22The focus on relationality and mutuality stands in clear contrast with views of humanitarianism that compare aid to gift-giving (Turner 2016; Fassin 2007). The provision of aid in humanitarian contexts often hinges on viewing the recipient of aid as someone who, by their very status as a victim, cannot reciprocate the gift in the form of a counter-gift. This figuration justifies humanitarian intervention on the grounds that victims cannot save themselves. Furthermore, as humanitarian assistance is often provided in situations of mortal danger, the very gift of life is the condition of inequality that underpins and produces both the powerless identity of the victim and that of their morally just saviour. As already discussed in the above sections, this condition of inequality is not only discursive but also entrenched in the daily lived experience of the camps (Hyndman 2000; Agier 2014), through management practices, control devices and enforced differentiated security and mobility regimes.
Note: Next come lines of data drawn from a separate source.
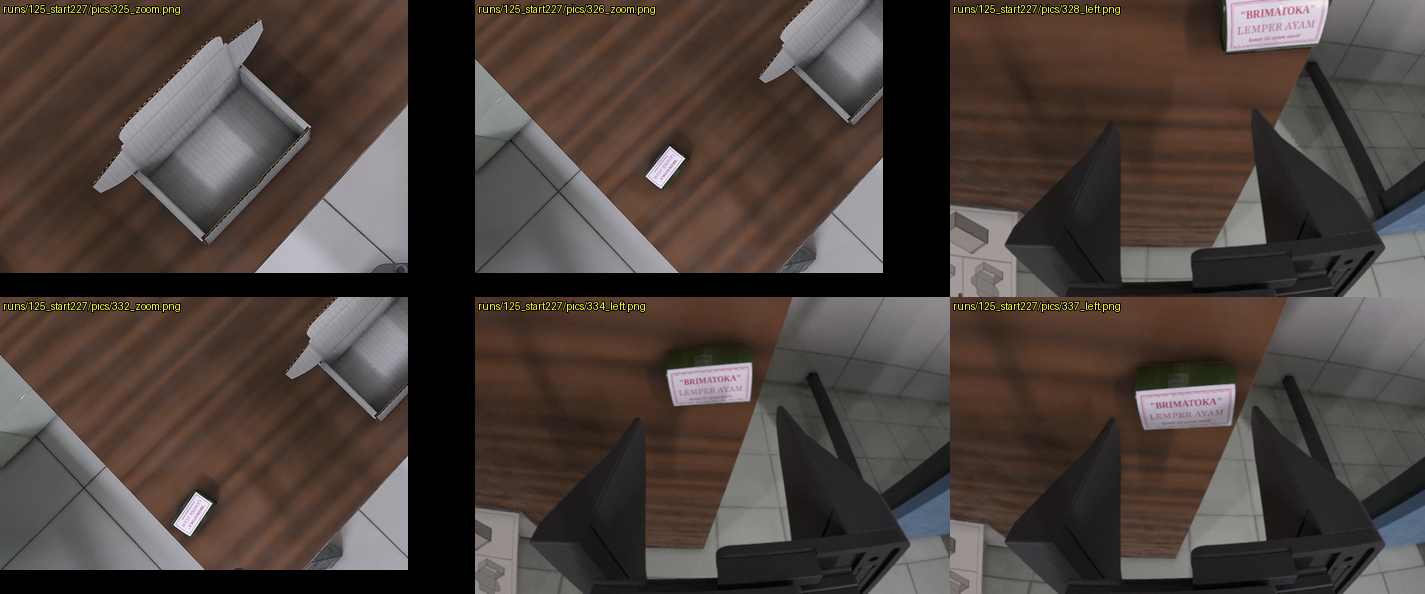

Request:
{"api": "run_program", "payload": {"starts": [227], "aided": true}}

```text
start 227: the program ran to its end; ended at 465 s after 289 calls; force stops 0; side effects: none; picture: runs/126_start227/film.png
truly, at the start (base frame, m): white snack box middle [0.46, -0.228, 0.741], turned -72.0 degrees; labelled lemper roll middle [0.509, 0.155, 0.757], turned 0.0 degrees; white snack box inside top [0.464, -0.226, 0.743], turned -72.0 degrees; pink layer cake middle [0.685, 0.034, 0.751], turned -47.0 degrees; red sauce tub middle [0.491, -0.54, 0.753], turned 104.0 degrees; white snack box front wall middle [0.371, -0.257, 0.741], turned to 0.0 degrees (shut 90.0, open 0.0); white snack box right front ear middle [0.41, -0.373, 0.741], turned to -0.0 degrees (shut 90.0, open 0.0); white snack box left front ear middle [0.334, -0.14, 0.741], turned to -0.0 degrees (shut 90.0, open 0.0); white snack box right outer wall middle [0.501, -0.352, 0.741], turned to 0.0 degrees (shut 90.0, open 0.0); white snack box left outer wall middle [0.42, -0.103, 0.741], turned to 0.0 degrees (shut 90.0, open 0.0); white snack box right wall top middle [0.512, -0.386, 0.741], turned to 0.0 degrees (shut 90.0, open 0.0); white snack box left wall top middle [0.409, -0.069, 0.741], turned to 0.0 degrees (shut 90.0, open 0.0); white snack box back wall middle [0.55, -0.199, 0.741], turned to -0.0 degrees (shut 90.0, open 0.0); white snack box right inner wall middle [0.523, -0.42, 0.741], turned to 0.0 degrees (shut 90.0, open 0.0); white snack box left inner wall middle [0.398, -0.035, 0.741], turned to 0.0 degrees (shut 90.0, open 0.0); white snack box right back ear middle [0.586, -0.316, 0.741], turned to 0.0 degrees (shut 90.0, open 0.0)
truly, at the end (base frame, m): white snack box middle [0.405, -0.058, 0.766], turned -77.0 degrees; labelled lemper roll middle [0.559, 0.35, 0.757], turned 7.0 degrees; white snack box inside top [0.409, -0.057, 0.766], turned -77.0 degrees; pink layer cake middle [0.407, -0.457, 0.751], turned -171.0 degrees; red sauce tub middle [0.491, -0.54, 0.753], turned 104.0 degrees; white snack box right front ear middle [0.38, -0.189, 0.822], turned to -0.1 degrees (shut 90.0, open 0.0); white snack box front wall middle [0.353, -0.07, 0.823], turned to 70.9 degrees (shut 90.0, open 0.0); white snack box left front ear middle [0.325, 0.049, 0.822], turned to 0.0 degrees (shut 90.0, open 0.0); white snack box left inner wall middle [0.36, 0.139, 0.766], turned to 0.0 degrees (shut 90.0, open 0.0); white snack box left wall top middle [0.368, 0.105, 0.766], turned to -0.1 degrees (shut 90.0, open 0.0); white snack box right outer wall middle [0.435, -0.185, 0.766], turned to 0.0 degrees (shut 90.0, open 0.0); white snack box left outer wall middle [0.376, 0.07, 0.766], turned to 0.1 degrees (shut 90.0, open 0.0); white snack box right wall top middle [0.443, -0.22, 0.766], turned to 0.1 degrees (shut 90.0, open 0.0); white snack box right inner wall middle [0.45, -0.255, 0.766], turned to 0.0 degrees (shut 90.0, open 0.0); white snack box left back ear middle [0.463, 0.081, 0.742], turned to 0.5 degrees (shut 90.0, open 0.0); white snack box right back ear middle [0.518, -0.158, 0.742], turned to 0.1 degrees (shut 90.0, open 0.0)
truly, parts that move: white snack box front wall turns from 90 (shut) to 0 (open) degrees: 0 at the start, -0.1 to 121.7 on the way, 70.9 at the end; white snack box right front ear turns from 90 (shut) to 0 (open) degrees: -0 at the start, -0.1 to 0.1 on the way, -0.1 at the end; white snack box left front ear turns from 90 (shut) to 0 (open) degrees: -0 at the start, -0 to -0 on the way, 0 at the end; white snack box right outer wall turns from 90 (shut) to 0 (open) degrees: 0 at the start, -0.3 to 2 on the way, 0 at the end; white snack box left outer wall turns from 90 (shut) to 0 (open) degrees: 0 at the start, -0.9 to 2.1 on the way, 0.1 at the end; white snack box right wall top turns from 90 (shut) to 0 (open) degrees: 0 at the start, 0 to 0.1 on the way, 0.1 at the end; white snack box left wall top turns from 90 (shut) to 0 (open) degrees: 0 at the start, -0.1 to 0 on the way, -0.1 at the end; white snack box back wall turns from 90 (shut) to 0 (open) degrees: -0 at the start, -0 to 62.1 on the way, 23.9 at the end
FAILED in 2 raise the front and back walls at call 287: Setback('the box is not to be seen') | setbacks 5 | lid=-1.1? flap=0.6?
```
23In the context of informal camps, it is the very exposure of volunteers and migrants to the same dangers and sources of (in)security, without the widely different guarantees that set humanitarian personnel apart in the field, that creates the possibility for mutual exchange and fruitful political engagement. A similar condition of abandonment by the state at large (Squire 2018) fosters a shared experience of liminality, creating the closeness necessary for the basis of an embryonic community. At the same time, it is unclear which dynamics are at play when scholars point out the violence, inequality and injustice that are produced in these spaces. Although most analyses of informal refugee camps (Brown et al. 2017; Feigenbaum et al. 2013) are in agreement about the emancipatory potential of these spaces, the same studies have also revealed how, in certain cases, these realities ultimately reproduce existing relations of power as well as gendered and racialised hierarchies (English 2017; Pascucci 2017). Far from being utopian sites of egalitarian and progressive politics, these spaces can also transform into sites of oppression and discrimination. The ambivalence found in the literature, as well as in activist testimonies, calls for a careful analysis of the political dynamics defining these spaces.
24Are informal camps, squats and locii of volunteer humanitarianism really spaces for participatory politics and egalitarian relations between migrants and volunteers/activists? If so, how do activists as well as migrants construct their own identities vis-à-vis one another, bridging the gaps created by difference and inequality? What is the role of solidarity in this process, as both an interpretive lens and a practice? Finally, what power dynamics or inequalities are re-inscribed in these spaces, fraught with intersectional dimensions of difference? In order to shed some light on the contested and sometimes contradictory accounts put forward by scholars and activists alike (Pascucci 2017; English 2017; Sandri 2018; Squire 2018; Rygiel 2011), I propose to carry out an empirical analysis of such spaces in the border town of Ventimiglia, Italy. There, forms of encampment and solidarity activism first appeared in 2015, and have since then attempted to resist the policy of exclusion, abandonment and securitization put forward by the Italian and French authorities.